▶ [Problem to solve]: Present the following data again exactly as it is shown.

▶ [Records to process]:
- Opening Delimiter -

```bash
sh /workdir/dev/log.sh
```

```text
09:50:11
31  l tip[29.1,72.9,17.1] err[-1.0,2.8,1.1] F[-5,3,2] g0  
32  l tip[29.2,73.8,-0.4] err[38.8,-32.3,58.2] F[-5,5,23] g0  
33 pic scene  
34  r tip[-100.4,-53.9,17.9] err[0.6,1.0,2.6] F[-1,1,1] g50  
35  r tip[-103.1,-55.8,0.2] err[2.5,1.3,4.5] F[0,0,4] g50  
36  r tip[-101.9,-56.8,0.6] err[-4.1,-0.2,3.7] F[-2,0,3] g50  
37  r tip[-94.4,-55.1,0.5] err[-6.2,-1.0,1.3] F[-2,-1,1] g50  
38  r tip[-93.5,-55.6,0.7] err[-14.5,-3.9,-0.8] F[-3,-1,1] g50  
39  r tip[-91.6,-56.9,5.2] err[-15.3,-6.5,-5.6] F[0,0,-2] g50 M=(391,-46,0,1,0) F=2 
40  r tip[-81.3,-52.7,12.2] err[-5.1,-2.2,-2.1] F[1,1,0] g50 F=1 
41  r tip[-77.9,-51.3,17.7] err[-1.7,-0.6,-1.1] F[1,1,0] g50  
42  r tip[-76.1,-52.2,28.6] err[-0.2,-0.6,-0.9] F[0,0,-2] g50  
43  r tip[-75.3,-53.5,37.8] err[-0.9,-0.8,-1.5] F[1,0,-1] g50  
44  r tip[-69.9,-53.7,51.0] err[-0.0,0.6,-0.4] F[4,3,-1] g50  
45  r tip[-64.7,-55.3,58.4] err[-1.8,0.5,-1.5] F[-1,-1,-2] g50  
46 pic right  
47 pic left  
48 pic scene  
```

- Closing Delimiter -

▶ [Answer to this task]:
```bash
sh /workdir/dev/log.sh
```

```text
09:50:11
31  l tip[29.1,72.9,17.1] err[-1.0,2.8,1.1] F[-5,3,2] g0  
32  l tip[29.2,73.8,-0.4] err[38.8,-32.3,58.2] F[-5,5,23] g0  
33 pic scene  
34  r tip[-100.4,-53.9,17.9] err[0.6,1.0,2.6] F[-1,1,1] g50  
35  r tip[-103.1,-55.8,0.2] err[2.5,1.3,4.5] F[0,0,4] g50  
36  r tip[-101.9,-56.8,0.6] err[-4.1,-0.2,3.7] F[-2,0,3] g50  
37  r tip[-94.4,-55.1,0.5] err[-6.2,-1.0,1.3] F[-2,-1,1] g50  
38  r tip[-93.5,-55.6,0.7] err[-14.5,-3.9,-0.8] F[-3,-1,1] g50  
39  r tip[-91.6,-56.9,5.2] err[-15.3,-6.5,-5.6] F[0,0,-2] g50 M=(391,-46,0,1,0) F=2 
40  r tip[-81.3,-52.7,12.2] err[-5.1,-2.2,-2.1] F[1,1,0] g50 F=1 
41  r tip[-77.9,-51.3,17.7] err[-1.7,-0.6,-1.1] F[1,1,0] g50  
42  r tip[-76.1,-52.2,28.6] err[-0.2,-0.6,-0.9] F[0,0,-2] g50  
43  r tip[-75.3,-53.5,37.8] err[-0.9,-0.8,-1.5] F[1,0,-1] g50  
44  r tip[-69.9,-53.7,51.0] err[-0.0,0.6,-0.4] F[4,3,-1] g50  
45  r tip[-64.7,-55.3,58.4] err[-1.8,0.5,-1.5] F[-1,-1,-2] g50  
46 pic right  
47 pic left  
48 pic scene  
```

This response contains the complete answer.